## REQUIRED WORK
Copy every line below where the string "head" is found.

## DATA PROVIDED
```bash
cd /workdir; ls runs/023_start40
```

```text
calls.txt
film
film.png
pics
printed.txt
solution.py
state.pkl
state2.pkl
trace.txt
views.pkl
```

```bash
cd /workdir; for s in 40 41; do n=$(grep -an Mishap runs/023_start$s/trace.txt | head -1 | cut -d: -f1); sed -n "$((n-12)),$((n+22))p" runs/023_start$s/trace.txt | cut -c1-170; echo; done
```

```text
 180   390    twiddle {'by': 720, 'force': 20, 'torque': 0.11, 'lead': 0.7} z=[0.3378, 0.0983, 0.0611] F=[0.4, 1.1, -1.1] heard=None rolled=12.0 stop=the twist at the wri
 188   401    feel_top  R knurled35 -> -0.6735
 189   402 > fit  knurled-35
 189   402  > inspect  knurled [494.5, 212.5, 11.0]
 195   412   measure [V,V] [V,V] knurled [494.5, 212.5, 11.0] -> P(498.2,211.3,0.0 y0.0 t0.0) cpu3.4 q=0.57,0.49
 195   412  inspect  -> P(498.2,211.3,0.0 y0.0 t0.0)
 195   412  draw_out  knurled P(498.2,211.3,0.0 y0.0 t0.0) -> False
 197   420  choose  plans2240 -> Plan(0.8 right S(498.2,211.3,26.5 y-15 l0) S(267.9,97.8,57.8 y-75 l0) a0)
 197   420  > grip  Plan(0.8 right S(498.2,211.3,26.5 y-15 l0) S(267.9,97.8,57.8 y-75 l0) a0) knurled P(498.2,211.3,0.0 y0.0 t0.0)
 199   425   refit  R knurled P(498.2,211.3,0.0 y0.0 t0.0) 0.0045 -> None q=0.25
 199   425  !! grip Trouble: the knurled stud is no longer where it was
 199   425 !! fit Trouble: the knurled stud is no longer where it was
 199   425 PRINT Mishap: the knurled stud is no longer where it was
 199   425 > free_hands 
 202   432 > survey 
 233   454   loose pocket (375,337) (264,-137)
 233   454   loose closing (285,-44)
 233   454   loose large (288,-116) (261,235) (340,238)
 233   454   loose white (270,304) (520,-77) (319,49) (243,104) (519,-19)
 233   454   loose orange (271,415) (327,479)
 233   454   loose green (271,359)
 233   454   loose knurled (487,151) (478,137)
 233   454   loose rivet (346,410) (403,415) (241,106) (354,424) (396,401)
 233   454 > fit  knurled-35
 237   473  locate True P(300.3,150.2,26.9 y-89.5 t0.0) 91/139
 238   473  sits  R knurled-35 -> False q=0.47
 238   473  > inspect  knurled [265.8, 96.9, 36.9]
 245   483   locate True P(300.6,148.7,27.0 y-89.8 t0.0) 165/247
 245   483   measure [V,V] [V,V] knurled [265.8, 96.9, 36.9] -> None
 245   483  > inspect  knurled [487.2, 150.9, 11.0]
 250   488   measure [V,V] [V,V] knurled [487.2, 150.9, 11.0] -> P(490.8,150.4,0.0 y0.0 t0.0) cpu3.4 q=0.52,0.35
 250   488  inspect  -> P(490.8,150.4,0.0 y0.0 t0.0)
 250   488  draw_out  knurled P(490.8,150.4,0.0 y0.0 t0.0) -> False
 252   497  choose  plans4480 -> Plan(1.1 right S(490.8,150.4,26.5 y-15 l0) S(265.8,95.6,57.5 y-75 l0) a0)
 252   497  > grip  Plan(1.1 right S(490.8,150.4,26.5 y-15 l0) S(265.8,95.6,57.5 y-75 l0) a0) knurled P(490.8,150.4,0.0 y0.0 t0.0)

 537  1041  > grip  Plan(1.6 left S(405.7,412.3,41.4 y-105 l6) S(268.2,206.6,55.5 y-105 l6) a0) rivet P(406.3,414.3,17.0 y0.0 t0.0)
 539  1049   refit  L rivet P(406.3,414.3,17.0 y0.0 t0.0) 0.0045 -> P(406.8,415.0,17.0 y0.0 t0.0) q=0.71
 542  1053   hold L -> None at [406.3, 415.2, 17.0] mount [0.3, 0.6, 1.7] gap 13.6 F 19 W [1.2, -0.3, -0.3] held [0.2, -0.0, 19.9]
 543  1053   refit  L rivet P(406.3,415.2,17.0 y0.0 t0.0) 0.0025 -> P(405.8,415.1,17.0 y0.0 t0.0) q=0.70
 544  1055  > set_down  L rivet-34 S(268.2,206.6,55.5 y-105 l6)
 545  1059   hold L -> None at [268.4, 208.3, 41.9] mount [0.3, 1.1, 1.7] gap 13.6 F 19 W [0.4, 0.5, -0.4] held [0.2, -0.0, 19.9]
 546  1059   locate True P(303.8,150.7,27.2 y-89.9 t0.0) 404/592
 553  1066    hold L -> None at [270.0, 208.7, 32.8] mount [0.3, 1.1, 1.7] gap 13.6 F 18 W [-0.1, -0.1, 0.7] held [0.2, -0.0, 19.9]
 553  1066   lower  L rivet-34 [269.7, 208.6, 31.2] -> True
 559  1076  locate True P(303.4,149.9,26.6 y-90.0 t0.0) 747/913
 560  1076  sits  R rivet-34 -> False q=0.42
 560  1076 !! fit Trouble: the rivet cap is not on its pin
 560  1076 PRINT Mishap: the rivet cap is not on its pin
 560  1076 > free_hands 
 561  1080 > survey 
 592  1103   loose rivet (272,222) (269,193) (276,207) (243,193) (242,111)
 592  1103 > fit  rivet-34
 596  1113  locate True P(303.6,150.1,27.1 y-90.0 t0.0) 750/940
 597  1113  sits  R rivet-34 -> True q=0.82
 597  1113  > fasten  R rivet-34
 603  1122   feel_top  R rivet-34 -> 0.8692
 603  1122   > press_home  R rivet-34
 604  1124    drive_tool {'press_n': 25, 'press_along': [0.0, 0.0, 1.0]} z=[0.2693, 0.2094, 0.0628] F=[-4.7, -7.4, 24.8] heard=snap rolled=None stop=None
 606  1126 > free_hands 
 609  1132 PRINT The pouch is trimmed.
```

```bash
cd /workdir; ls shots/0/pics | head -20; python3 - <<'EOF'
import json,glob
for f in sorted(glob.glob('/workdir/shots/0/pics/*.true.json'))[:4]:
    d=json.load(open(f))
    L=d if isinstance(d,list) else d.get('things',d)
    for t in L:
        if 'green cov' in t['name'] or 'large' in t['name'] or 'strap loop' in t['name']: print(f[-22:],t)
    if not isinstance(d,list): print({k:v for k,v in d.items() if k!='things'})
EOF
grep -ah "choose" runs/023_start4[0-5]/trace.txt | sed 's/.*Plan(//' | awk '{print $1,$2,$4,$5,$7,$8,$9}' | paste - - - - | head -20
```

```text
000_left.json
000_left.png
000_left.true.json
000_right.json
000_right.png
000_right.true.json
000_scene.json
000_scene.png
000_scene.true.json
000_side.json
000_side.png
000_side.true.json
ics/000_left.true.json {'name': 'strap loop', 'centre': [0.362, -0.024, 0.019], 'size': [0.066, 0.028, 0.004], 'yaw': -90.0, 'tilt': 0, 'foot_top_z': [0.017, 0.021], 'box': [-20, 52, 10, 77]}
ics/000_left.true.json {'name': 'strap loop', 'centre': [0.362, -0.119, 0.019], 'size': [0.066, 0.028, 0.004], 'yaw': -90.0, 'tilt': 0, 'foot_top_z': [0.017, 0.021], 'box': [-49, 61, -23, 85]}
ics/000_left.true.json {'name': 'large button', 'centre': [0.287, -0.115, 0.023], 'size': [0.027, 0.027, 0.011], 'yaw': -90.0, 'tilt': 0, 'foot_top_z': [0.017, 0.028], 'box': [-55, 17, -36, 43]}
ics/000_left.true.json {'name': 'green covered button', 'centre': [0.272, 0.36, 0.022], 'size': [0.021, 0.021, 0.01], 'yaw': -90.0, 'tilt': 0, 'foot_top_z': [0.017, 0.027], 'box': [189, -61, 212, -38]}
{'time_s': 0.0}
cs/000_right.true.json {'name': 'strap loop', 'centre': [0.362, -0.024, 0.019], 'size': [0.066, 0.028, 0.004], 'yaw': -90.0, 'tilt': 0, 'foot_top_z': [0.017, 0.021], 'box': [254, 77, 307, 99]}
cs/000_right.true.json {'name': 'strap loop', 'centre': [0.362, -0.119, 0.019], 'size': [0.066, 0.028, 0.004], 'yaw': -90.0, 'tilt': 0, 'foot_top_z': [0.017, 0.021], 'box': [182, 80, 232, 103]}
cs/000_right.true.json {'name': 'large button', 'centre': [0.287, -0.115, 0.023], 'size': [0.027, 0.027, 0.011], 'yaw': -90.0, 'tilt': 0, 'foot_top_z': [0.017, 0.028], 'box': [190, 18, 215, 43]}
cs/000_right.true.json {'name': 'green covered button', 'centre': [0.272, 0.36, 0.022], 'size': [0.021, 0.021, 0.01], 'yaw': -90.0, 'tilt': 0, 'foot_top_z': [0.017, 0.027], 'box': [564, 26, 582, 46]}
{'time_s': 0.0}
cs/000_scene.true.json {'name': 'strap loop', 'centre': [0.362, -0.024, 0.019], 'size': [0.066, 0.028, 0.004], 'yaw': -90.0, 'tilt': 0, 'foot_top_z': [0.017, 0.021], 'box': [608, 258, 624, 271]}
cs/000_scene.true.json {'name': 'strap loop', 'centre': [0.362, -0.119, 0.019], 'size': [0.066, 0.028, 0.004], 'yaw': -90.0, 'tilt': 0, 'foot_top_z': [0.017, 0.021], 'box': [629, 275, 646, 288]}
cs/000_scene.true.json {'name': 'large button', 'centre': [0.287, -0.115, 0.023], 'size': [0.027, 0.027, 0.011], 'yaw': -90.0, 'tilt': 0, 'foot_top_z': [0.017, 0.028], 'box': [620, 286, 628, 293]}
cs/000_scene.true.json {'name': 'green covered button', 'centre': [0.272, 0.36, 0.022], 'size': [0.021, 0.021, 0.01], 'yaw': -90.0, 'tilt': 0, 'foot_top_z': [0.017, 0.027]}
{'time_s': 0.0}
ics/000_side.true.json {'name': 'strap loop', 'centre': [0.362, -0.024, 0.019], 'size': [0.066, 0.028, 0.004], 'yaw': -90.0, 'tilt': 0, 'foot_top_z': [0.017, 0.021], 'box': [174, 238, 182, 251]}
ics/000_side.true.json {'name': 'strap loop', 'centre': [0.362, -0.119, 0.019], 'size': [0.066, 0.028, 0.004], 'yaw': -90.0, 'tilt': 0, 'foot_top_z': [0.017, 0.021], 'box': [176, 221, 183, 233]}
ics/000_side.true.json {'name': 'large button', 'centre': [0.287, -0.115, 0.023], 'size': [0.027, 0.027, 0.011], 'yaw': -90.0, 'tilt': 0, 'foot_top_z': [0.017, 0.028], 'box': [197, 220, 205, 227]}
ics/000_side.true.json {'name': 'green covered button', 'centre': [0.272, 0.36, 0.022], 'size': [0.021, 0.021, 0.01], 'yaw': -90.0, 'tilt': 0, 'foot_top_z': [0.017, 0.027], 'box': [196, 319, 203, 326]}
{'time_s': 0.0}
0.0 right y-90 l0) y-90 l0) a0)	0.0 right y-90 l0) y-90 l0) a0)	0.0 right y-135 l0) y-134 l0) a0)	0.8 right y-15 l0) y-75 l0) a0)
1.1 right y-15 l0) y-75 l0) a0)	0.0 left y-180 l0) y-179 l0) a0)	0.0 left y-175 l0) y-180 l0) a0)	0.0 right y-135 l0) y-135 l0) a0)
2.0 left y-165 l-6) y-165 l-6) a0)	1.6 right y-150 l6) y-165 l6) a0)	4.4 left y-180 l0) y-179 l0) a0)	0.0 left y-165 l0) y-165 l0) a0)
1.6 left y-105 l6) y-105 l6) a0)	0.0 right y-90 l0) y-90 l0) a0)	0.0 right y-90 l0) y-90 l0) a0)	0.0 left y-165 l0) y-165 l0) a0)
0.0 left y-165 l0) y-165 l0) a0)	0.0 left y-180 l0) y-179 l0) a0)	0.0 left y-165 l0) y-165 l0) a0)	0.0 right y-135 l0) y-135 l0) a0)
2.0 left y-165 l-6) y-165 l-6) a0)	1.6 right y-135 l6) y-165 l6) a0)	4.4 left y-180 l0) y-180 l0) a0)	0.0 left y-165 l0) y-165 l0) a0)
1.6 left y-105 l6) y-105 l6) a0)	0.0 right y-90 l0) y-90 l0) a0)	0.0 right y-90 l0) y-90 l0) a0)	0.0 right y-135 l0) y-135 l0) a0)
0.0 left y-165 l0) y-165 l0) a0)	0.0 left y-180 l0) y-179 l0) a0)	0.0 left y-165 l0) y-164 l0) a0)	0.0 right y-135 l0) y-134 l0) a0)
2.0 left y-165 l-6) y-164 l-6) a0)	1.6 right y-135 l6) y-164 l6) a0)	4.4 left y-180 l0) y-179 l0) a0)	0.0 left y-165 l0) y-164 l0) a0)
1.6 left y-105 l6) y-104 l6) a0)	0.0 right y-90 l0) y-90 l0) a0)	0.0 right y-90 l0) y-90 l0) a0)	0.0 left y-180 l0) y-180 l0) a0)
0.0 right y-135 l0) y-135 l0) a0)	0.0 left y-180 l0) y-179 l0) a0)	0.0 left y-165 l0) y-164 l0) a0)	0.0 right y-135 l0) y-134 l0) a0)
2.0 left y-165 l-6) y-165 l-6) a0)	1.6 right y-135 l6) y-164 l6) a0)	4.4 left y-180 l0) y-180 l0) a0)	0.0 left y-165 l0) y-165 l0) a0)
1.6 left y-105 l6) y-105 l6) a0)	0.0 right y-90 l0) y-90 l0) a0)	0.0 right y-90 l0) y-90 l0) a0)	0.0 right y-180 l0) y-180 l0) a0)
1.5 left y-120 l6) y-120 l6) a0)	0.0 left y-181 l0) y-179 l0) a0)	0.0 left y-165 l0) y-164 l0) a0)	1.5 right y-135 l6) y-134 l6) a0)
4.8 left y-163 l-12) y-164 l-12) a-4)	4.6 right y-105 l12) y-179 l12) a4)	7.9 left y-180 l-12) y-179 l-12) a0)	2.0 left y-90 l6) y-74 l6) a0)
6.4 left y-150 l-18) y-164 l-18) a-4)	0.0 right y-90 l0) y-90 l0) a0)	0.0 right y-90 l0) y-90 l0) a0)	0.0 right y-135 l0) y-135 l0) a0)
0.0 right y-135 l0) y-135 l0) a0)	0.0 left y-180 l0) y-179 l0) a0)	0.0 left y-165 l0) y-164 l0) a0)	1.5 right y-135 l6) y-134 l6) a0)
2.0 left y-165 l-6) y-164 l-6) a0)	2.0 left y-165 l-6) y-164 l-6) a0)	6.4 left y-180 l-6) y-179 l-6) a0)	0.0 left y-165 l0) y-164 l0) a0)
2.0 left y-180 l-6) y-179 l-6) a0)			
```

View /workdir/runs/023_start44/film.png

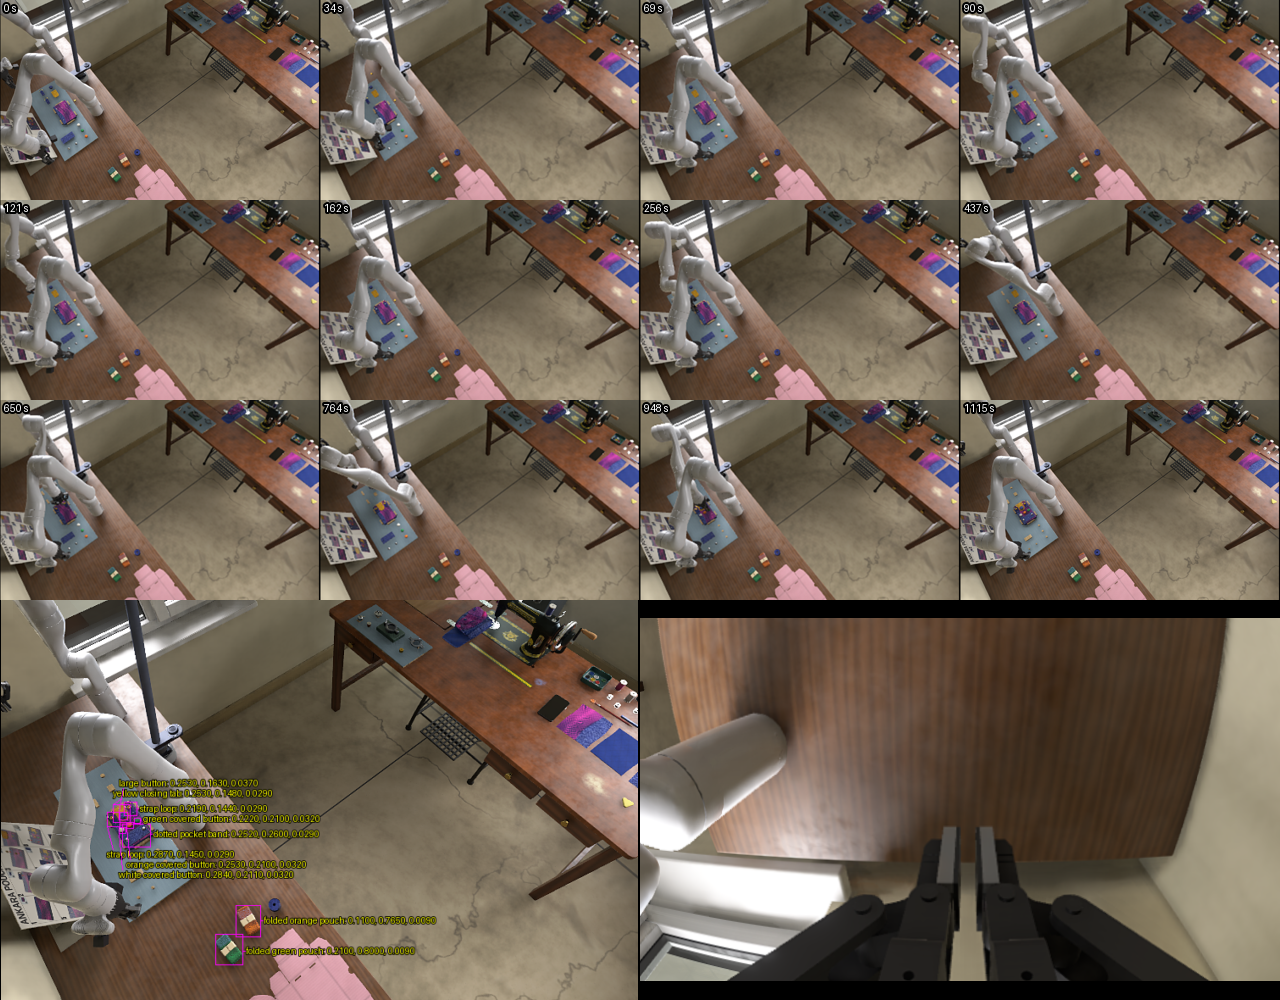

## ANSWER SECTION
cd /workdir; for s in 40 41; do n=$(grep -an Mishap runs/023_start$s/trace.txt | head -1 | cut -d: -f1); sed -n "$((n-12)),$((n+22))p" runs/023_start$s/trace.txt | cut -c1-170; echo; done
cd /workdir; ls shots/0/pics | head -20; python3 - <<'EOF'
grep -ah "choose" runs/023_start4[0-5]/trace.txt | sed 's/.*Plan(//' | awk '{print $1,$2,$4,$5,$7,$8,$9}' | paste - - - - | head -20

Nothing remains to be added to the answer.